Sam stared at the image of the train. It was definitely the same one. His eyes then fixed on the image of Leo Botkin. This was the man who had answers. Find him, and we’ll find out the secret to the Aleutian portal and why a gang of arms and drug traffickers were so focused on stealing the Death Stone.
Chapter Seventy
Washington, DC
It had been almost twenty years since she’d seen Leo Botkin.
Today they met at the West Potomac Park, overlooking the Jefferson Memorial. Japanese cherry trees lined the water, their foliage long past their April bloom. She chose the location, but the mere fact he accepted such a conspicuous meeting place in Washington showed how confident he’d become. People would almost certainly recognize him, but they too would be in his pocket.
He approached the park bench she’d been sitting on and pretended to admire the Jefferson Memorial.
“Madam Secretary,” he turned to face her. “May I please share this seat with you?”
“No, you may not.” Her voice was firm and pugnacious. “You can remain standing. I don’t intend to keep you here any longer than I have to.”
“As you wish, Margaret.”
It had been a long time since he’d called her that, too. She was surprised to see that the years had been so kind to him. Time had done little to diminish his intelligent good looks. Over his intense blue eyes, he now wore glasses, but they seemed only to add to his allure. His hair now showed minor graying around the sides, but had maintained its thickness from his youth. The arrogance was still there, too.
“So, the colony’s hiring mercenaries now, are they?”
“A necessary precaution, I’m afraid.” Botkin shrugged. “We are dealing with the ending of the world.
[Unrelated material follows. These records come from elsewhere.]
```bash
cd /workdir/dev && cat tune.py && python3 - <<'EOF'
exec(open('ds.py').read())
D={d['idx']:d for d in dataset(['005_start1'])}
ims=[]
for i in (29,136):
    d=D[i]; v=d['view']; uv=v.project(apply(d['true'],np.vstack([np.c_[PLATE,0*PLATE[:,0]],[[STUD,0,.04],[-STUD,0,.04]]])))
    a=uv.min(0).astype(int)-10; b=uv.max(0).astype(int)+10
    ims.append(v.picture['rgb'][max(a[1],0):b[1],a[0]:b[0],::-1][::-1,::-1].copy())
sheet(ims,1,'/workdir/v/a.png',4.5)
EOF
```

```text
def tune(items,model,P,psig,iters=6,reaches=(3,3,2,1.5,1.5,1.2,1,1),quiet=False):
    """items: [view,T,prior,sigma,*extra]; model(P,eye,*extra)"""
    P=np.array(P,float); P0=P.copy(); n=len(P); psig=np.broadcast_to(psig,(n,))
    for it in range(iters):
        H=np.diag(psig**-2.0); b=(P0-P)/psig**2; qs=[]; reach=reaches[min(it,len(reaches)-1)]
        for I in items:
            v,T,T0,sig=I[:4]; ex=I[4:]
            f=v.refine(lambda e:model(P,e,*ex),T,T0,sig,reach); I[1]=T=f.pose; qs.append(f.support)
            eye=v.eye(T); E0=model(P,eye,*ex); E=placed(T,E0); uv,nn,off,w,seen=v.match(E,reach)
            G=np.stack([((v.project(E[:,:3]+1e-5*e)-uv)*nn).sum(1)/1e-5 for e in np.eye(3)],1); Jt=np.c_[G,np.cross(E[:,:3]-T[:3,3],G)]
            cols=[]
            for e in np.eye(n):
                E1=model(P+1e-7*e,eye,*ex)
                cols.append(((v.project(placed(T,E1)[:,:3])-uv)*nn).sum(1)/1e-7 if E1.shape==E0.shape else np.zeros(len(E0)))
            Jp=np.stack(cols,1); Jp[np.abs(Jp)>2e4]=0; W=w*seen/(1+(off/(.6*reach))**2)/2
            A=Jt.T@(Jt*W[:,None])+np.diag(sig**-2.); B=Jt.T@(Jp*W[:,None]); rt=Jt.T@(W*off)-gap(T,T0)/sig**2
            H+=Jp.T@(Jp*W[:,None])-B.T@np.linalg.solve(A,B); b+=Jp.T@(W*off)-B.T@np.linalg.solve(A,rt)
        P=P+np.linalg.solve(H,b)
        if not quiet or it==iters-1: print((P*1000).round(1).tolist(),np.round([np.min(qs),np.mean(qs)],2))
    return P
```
It would be foolish to think those who weren’t invited w
ould simply stay out of our way.”
She ignored his narcissistic response. “New evidence suggests the Death Stone might hold the solution to the extinction of the human race.”
“We already have the solution.”
Her piercing green eyes focused on the monument ahead, and she wondered what Jefferson would think if he saw the great leaders of today. “One that doesn’t involve the death of all but a handful of the elite.”
He shrugged. “The Death Stone’s already been destroyed. You made sure of that twenty years ago, didn’t you?”
“You know damned well I never went through with it!” Her jaw was set hard, and her voice full of accusation as she spoke.
“Really?” She could hear the contempt in his voice. “You don’t say?”
“Instead I chose to have it stored away, hidden in a secret vault in the barren Siberian Peninsula. When Sam Reilly told me about a megalithic stone once found in Göbekli Tepe depicting a future comet that was predicted to end the human race, I put it all together. I ordered Ryan Balmain to return the stone so it can be properly examined.” She smiled. “That’s why you sent your pack of wild dogs to come after it once the Gordoye Dostizheniye sunk.”
“And now its buried under a mountain of stone debris.” He spoke with the indifference of a man who’d lost at a social game of cards. “Margaret. The colony has never forgotten what you’ve done for us. There will always be a place inside for you when the time comes. Why don’t you simply accept fate, and return to us?”
“I said it twenty years ago, and I’ll say it again now. I have no interest joining the last survivors of the human race. What possible benefit would I offer in the new world? All I know how to do is conduct war. I pray that if the human race does get a second chance, the first thing the survivors do isn’t prepare for war.”
“So, you’re not with us?”
“If the Master Builders knew about this cataclysmic event and had a solution, I’m willing to bet we’ll find the solution.”
“The Master Builders are dead. They died out more than a thousand years ago. Poor genetics, you see. They lived long lives, but it was a double-edged sword. The genetic trait that allowed them to live extraordinary long lives, rendered them close to infertile.”